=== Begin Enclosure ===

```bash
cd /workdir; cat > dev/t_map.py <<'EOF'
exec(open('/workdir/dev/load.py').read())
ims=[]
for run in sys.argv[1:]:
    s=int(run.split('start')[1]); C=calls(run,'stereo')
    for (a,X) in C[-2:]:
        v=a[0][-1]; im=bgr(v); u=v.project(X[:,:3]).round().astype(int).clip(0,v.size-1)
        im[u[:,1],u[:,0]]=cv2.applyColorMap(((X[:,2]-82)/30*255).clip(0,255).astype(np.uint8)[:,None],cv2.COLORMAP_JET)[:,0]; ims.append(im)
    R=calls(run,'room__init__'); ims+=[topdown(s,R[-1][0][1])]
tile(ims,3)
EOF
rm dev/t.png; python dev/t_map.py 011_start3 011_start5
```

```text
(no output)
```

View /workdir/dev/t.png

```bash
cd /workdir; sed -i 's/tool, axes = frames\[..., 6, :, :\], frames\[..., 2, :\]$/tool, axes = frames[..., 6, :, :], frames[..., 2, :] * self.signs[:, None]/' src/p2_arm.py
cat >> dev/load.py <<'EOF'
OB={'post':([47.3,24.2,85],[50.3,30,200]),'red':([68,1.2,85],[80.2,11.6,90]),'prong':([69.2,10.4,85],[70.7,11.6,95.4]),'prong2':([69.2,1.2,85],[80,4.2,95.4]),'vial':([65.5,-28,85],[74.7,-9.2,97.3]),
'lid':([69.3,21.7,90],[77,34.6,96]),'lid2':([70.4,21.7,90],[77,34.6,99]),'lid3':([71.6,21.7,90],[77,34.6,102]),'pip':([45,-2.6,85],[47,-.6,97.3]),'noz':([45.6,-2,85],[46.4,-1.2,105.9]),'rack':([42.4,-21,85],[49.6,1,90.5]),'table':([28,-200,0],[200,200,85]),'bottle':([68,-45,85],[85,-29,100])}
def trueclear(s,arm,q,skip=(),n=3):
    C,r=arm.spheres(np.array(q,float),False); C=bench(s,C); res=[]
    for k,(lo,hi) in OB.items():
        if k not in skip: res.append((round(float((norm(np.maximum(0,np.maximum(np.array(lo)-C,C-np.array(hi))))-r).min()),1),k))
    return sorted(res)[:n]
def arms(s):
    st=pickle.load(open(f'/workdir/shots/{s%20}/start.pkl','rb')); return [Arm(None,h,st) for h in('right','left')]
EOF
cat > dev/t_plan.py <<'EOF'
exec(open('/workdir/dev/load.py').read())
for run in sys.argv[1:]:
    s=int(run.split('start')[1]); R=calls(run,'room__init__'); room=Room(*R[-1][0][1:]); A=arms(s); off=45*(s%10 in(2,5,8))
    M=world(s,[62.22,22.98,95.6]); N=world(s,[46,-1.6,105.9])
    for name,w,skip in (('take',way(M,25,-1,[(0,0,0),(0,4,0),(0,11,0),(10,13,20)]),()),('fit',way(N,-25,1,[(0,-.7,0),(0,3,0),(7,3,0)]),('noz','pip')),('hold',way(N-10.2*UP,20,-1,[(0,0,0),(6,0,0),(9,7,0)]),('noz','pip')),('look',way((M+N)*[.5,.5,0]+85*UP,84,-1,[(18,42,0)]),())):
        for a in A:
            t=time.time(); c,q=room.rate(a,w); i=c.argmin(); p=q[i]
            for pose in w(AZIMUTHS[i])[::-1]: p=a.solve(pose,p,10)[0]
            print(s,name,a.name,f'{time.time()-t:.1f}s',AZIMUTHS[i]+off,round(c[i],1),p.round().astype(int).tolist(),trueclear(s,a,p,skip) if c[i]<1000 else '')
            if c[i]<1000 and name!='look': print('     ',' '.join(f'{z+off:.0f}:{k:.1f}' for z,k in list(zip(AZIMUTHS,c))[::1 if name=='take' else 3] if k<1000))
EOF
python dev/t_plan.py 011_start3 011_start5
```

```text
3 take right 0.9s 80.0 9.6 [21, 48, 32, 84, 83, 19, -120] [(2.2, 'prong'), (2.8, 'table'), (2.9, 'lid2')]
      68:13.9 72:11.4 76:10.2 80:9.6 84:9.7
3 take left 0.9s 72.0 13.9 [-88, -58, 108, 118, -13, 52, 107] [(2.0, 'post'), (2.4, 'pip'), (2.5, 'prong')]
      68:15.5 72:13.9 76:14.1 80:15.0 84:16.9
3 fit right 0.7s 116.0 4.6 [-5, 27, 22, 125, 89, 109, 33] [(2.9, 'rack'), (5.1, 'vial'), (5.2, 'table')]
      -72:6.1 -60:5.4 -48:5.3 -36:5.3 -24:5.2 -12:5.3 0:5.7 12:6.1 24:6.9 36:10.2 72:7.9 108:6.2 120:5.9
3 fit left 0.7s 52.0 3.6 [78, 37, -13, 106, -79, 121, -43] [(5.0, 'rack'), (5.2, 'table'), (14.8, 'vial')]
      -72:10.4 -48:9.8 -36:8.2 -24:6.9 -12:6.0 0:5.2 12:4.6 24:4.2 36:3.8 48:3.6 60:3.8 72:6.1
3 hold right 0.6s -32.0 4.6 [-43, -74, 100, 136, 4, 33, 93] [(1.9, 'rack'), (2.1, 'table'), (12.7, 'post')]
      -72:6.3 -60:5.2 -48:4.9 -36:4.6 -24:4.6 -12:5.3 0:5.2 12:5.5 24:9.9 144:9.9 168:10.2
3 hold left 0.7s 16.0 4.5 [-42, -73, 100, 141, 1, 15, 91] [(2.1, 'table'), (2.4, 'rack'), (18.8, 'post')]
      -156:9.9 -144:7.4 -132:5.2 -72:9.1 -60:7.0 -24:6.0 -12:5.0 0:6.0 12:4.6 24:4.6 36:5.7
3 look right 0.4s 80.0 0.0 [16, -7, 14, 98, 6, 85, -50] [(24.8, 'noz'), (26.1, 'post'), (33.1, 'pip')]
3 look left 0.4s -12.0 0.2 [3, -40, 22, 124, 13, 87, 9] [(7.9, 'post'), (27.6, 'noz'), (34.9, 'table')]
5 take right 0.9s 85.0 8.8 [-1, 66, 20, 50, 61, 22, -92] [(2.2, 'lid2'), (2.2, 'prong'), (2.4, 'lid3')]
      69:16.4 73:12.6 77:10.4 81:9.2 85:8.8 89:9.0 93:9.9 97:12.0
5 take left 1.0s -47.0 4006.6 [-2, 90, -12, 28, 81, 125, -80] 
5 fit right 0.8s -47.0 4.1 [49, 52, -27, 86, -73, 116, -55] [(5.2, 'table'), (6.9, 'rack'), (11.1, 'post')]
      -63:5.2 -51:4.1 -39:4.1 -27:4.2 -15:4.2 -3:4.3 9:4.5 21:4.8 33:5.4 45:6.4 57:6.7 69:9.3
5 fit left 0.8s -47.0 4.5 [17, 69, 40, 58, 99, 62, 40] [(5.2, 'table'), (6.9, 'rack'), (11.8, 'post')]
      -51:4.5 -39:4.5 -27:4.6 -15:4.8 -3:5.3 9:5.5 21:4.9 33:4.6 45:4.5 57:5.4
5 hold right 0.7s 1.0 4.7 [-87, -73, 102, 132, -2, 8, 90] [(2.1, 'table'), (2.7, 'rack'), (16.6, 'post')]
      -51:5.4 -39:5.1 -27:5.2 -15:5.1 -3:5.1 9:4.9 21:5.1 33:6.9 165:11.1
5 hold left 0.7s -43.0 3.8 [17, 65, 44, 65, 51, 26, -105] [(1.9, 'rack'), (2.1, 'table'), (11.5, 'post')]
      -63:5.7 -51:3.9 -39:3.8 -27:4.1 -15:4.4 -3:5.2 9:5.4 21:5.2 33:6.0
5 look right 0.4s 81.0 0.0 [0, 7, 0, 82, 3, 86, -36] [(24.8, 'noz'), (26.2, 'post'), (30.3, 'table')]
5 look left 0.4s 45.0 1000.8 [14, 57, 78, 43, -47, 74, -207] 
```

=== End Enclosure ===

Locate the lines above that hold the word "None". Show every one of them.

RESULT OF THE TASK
        im[u[:,1],u[:,0]]=cv2.applyColorMap(((X[:,2]-82)/30*255).clip(0,255).astype(np.uint8)[:,None],cv2.COLORMAP_JET)[:,0]; ims.append(im)
cd /workdir; sed -i 's/tool, axes = frames\[..., 6, :, :\], frames\[..., 2, :\]$/tool, axes = frames[..., 6, :, :], frames[..., 2, :] * self.signs[:, None]/' src/p2_arm.py
    st=pickle.load(open(f'/workdir/shots/{s%20}/start.pkl','rb')); return [Arm(None,h,st) for h in('right','left')]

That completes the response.